Crop development helped by warm, dry weather minnesota
Warm and dry weather promoted crop development in Minnesota during the week ending July 7, according to the National Agricultural Statistics Service, Minnesota Field Office, July 8.
There were 6.1 days suitable for field work, the highest of any week this crop year. Dry weather diminished both topsoil and subsoil moisture supplies to 7 percent surplus, a reduction from last week’s 25 and 21 percent, respectively. Statewide temperatures were 2.9 degrees above normal and precipitation was 0.67 inches below normal for last week.
The average corn stalk height was 30 inches tall, behind the 62 inches last year, and the five year average of 46 inches. Corn condition increased to 63 percent good or excellent. Ninety-six percent of the soybeans have emerged. Five percent of the soybeans are blooming, which is 16 percentage points behind the normal pace. The average soybean plant height was 8 inches tall, which is 4 inches shorter than normal. Soybean conditions also improved to 63 percent good or excellent.

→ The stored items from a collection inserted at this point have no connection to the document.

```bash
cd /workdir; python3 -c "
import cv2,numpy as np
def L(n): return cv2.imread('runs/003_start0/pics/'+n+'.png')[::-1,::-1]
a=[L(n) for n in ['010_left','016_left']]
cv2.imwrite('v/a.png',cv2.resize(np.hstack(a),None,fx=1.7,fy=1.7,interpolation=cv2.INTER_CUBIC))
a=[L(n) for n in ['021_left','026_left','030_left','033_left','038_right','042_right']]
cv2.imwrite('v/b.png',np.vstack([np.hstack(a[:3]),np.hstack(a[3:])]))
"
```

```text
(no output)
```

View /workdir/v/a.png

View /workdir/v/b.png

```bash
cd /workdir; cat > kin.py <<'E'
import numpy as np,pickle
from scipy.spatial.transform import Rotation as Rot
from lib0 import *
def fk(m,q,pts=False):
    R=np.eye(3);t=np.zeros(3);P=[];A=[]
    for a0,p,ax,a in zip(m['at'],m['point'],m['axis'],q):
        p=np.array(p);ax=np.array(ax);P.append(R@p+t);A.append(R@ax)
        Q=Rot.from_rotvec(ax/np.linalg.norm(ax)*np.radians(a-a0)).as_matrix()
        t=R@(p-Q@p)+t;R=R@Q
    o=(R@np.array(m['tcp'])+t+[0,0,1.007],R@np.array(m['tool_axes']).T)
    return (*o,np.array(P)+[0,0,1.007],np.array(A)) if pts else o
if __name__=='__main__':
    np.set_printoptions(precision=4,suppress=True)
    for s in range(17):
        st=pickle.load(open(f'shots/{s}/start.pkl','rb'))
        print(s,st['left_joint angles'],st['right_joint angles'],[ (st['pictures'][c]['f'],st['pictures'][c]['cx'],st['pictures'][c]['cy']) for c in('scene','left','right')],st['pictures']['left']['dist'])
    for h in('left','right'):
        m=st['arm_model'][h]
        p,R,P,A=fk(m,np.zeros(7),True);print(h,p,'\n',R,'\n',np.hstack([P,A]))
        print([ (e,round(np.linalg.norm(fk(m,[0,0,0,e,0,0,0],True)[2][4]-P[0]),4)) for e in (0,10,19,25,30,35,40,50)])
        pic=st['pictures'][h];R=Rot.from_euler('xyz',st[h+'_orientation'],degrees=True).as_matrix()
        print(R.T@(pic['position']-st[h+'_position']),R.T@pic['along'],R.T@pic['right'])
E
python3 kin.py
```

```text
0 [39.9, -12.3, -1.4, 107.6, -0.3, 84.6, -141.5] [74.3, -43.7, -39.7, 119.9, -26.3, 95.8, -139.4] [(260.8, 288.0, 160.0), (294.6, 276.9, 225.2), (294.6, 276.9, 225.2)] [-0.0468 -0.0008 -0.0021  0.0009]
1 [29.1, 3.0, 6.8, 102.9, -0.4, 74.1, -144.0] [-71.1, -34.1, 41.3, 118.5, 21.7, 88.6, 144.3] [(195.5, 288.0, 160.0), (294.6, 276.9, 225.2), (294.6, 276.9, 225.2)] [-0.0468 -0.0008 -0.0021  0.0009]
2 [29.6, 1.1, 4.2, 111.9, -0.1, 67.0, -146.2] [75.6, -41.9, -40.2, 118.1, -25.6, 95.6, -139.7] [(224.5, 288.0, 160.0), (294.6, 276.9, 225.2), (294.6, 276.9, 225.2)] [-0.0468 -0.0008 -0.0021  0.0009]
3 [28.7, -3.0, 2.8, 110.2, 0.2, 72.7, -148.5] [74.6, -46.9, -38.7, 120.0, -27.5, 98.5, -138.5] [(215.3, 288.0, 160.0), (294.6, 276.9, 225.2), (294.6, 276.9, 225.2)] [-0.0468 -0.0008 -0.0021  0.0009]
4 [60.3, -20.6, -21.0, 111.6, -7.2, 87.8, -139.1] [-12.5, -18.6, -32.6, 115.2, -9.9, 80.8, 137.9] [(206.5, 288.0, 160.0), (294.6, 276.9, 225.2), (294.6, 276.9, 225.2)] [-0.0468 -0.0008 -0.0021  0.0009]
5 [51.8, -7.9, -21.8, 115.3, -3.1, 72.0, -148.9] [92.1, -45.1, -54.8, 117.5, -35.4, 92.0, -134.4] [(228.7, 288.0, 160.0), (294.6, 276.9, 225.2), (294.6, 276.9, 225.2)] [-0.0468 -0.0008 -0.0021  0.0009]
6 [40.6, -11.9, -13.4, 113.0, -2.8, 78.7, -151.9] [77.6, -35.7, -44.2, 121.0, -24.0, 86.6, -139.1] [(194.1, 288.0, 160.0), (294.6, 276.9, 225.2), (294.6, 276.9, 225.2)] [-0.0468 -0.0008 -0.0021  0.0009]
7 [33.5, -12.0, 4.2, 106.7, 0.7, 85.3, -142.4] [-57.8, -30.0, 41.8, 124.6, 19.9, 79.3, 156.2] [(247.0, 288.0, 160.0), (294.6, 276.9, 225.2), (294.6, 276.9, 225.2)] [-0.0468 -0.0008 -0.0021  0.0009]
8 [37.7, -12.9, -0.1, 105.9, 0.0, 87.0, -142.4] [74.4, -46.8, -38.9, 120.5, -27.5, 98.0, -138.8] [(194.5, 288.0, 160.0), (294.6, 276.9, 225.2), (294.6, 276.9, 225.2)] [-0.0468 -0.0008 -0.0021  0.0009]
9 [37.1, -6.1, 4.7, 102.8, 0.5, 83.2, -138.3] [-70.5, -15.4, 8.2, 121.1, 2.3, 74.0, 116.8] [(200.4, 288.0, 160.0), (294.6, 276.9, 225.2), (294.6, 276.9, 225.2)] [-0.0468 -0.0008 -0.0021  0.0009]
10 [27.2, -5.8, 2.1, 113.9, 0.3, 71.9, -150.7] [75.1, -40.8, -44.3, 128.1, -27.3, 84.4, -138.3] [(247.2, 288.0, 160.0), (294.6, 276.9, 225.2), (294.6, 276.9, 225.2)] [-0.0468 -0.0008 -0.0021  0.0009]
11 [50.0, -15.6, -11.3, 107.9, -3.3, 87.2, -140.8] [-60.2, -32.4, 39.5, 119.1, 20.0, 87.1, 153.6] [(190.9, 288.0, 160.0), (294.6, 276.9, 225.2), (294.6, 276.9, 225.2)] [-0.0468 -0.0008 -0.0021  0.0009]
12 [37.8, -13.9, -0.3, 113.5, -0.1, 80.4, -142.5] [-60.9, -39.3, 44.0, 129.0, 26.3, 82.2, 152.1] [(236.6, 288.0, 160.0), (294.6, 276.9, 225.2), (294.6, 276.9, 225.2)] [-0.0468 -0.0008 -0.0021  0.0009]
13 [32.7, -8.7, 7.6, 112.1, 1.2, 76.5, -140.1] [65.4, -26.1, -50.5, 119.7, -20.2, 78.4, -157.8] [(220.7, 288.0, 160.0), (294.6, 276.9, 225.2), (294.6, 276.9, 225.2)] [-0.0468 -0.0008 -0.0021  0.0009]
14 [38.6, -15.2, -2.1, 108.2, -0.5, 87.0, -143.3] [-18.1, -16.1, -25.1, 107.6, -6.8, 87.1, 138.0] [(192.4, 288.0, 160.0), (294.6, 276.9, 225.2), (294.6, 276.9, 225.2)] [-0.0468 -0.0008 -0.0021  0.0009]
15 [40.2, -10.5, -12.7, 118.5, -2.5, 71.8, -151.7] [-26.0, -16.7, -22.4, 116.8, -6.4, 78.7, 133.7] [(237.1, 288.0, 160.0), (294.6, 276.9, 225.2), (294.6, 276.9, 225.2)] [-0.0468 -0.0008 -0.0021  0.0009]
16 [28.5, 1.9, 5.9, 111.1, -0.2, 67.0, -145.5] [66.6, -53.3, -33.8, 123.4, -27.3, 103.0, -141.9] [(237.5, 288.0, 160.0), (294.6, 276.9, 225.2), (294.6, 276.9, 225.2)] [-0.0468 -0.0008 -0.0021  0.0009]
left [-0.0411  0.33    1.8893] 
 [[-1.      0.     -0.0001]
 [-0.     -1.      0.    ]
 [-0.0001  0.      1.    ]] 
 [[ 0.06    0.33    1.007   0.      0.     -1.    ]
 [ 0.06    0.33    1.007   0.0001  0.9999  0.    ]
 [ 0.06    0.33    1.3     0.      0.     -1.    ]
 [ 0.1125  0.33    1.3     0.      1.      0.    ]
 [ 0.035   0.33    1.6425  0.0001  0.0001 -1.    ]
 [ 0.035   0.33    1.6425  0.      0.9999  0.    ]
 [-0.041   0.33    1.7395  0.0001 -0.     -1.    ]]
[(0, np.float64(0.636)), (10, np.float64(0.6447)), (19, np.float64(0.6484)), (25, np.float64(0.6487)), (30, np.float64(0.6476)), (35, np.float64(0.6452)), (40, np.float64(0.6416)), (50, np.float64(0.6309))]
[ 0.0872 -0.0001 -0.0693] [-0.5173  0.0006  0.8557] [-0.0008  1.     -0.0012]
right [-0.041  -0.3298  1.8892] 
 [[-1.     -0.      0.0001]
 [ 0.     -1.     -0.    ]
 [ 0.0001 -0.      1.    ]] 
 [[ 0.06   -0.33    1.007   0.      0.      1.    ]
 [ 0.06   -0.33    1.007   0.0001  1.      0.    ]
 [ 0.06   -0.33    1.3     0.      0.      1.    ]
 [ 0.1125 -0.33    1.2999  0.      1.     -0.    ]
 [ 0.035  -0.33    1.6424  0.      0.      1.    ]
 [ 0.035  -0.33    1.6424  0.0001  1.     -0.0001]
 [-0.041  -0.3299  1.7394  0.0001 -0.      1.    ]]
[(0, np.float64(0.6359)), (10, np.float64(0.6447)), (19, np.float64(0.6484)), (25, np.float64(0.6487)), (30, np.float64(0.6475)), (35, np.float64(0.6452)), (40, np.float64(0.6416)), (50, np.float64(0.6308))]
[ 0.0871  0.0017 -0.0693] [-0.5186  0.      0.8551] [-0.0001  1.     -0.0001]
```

Eighty-nine percent of spring wheat had reached the jointed or beyond stage, with 65 percent headed or beyond. Spring wheat condition improved to 67 percent good or excellent. Heading of barley and oats both advanced over 40 percentage points last week.
Range and pasture conditions rated 1 percent very poor, 3 percent poor, 19 percent fair, 60 percent good and 17 percent excellent. Alfalfa conditions improved slightly to 65 percent good or excellent.